Эльза, стоявшая около капитана, краем глаза видела, что грузовик, в кузов которого только что погрузили трёх раненых и двоих убитых, тронулся в тыл. Оставшиеся без дела солдаты, поправляя амуницию, стали подходить к ним, с интересом наблюдая непривычную картину. Оберлейтенант тоже наблюдал за происходящим.

Баба, что-то быстро  бормоча, продолжала трясти мальчишку за плечи, пыталась его посадить, целовала покрытое пылью лицо, но всё было тщетно. Она продолжала теребить мёртвое тело, но, кажется, и до этой деревенской дуры стала доходить суть произошедшего.

- Эльза, как Вы считаете, - спросил Зейдлиц задумчиво, - она понимает, что за убийство наших солдат не только её сын, но и она сама подлежат расстрелу?

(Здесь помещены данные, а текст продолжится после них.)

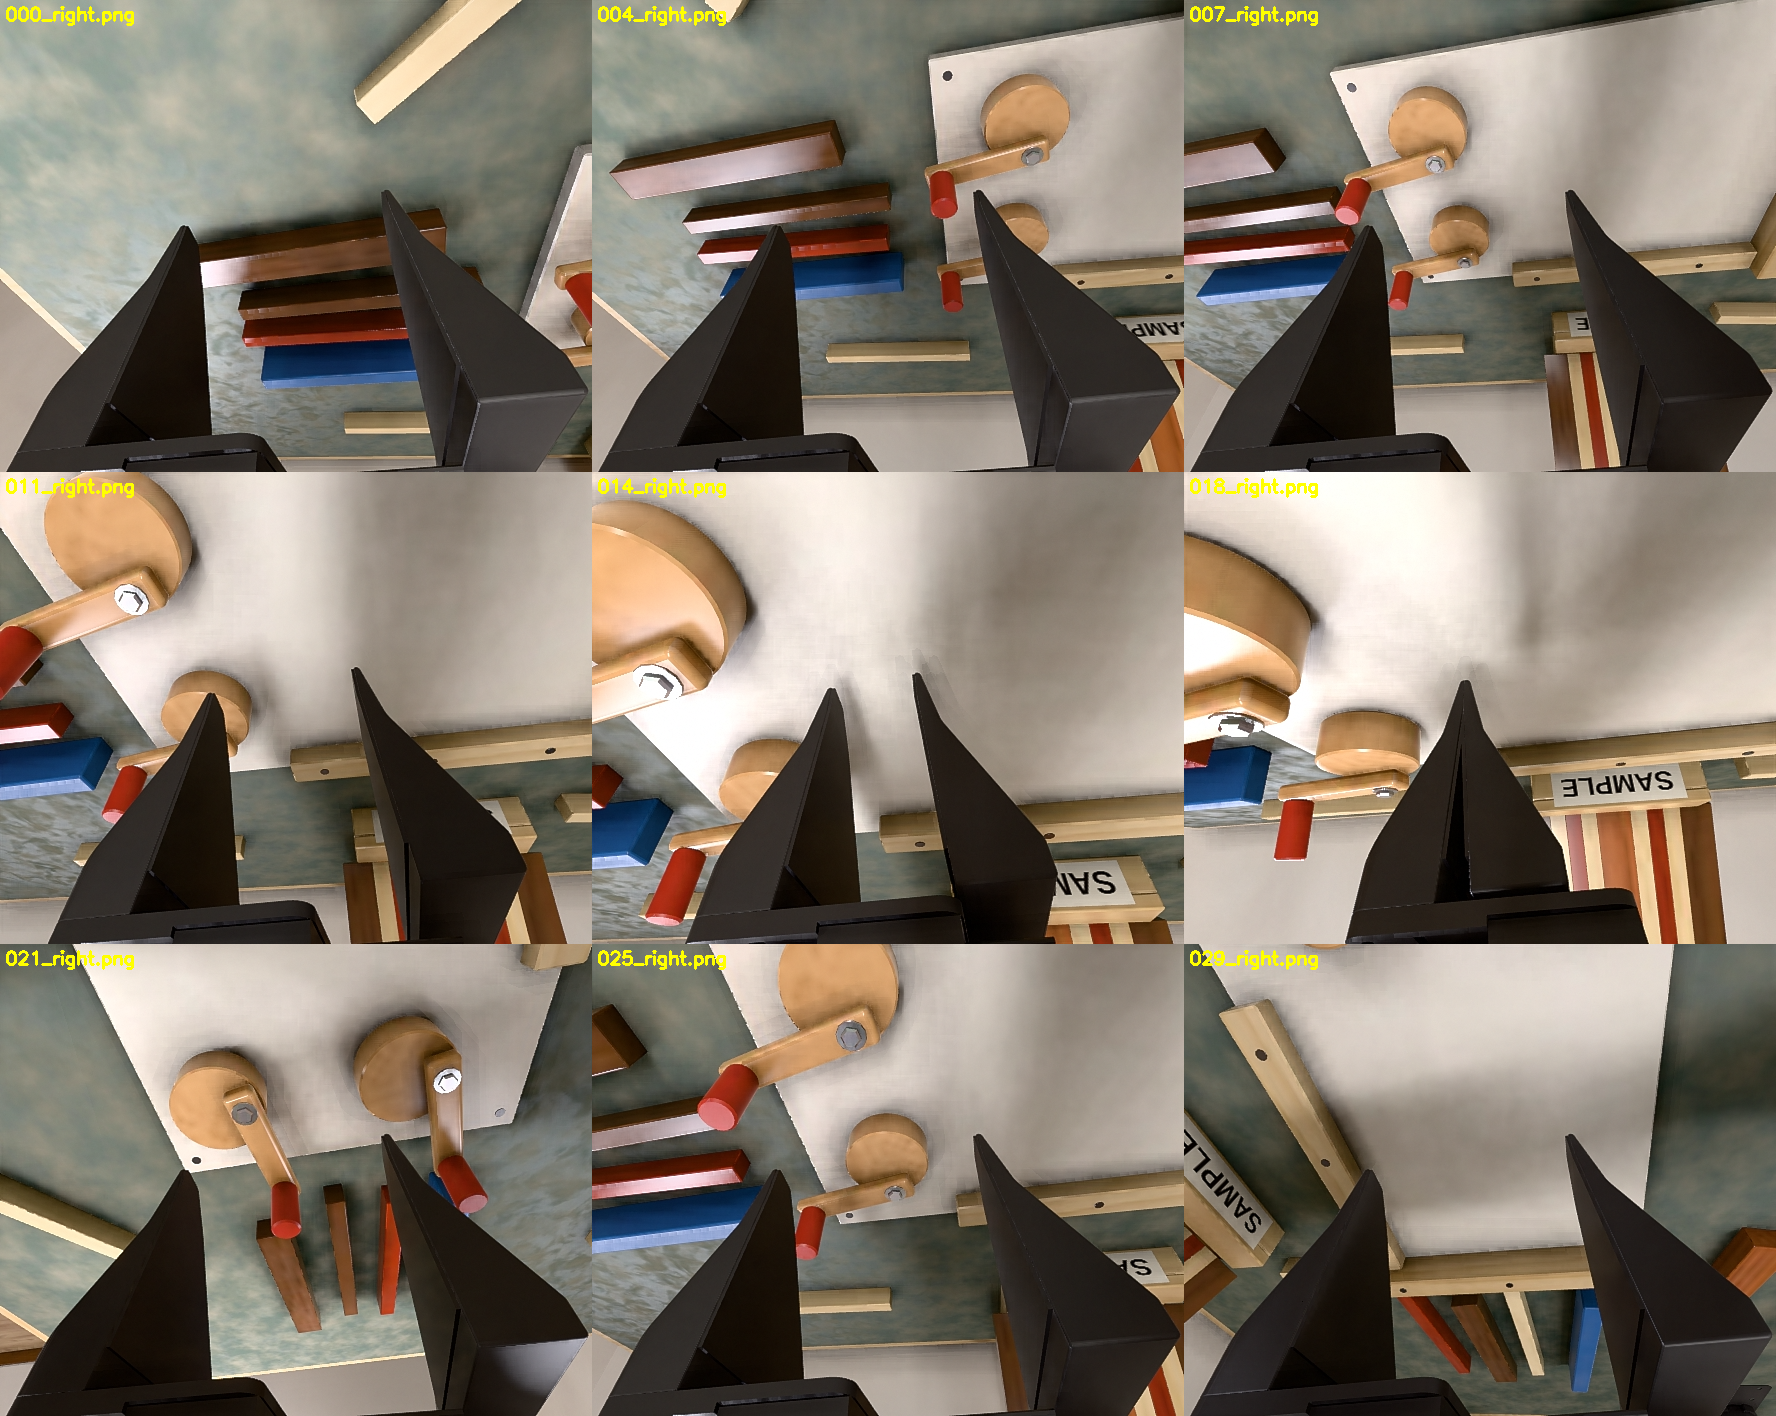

- Я думаю, господин оберлейтенант,  что она сейчас не думает ни о чём, кроме своего ребёнка.

- А он у неё один?

- Не знаю, - честно ответила она, - но, у русских, как правило, много детей.
- Тогда почему она не переживает за остальных? – удивился Зейдлиц.

- Потому, что мы не воюем с детьми…

«Пока они не воют с нами», - подумал было оберлейтенант, но вслух спросил:

- А у Вас есть дети, Эльза?

- Нет, господин оберлейтенант.

- Тогда как Вы можете судить о том, что думает эта русская баба?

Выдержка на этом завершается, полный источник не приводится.